Friday, April 7, 2017
Chelsea Ortiz wants to be a doctor, which is why her upcoming internship seems a bit unorthodox. She will spend the summer working for the FBI.
“I feel like college is the one time you can try everything once,” Ortiz said. “The FBI has always been interesting to me and I felt like it would be a good fit to do for a summer and see what it takes.”

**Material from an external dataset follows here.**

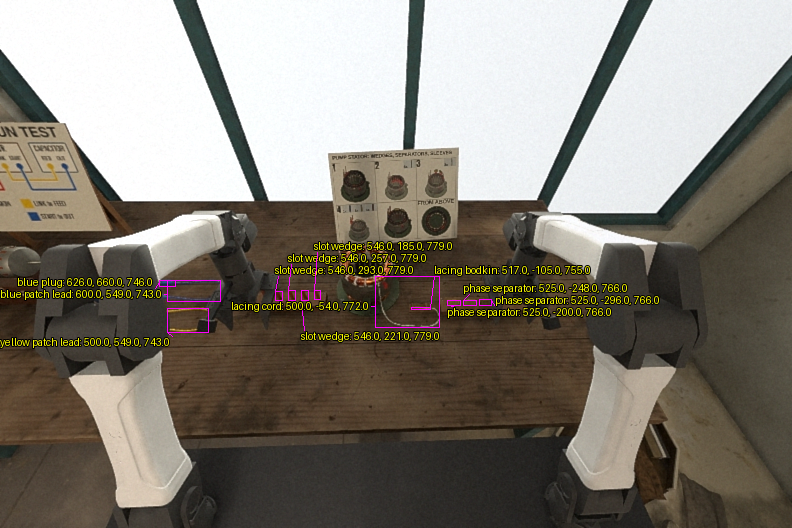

“I feel like college is the one time you can try everything once.”
Ortiz, a junior chemistry major and psychology minor in the College of Humanities and Sciences, knew she wanted to pursue a career in health services as early as the fifth grade. But she also wants to grow professionally in ways not directly tied to her career aspirations.
“I think it’s about character building,” she said of finding opportunities outside her job track. “You learn so much about yourself and you get confident in different areas that help build you as a person.”
Getting outside the hospital
When she was in middle school, Ortiz shadowed a nurse in the neonatal intensive care unit of her local hospital in Woodbridge, Virginia.
“Candy-striping wasn’t a thing anymore and you had to be 16 to volunteer, so I said, ‘Alright, I’ll do nursing camp,’” Ortiz said. “I got to see a little of everything. We got to work with a nutritionist, a physical therapist. And the last day I shadowed a nurse in the NICU.”
The experience reaffirmed her desire to work in health care.
“When I first got [to VCU] I wanted to get into the hospital,” she said.
Ortiz is a member of Emerging Healthcare Leaders and the Pre-Med Society. She has shadowed health professionals at VCU Medical Center. But she also has discovered the value in having a diverse college experience. She took a Focused Inquiry class with Jamie Fueglein during her first semester, and Fueglein, an assistant professor at University College, recruited Ortiz to be a teaching assistant for his service-learning course. Through that course, Ortiz volunteers with Carver Promise, a program that links George Washington Carver Elementary School students with mentors from local colleges and universities.
“Volunteering and doing experiences outside of my health care interests has helped me build all these characteristics I didn’t see in myself before,” Ortiz said. “By being a service-learning TA, I learned leadership. By mentoring at Carver, I learned empathy.”
She saw the FBI internship as another opportunity to grow.
“I have some family friends who work for the FBI and they mentioned it to me,” Ortiz said. “I wasn’t sure it was something I was into. But then I thought about how I wanted to do an internship outside of volunteering at the hospital and I decided I would apply for it.”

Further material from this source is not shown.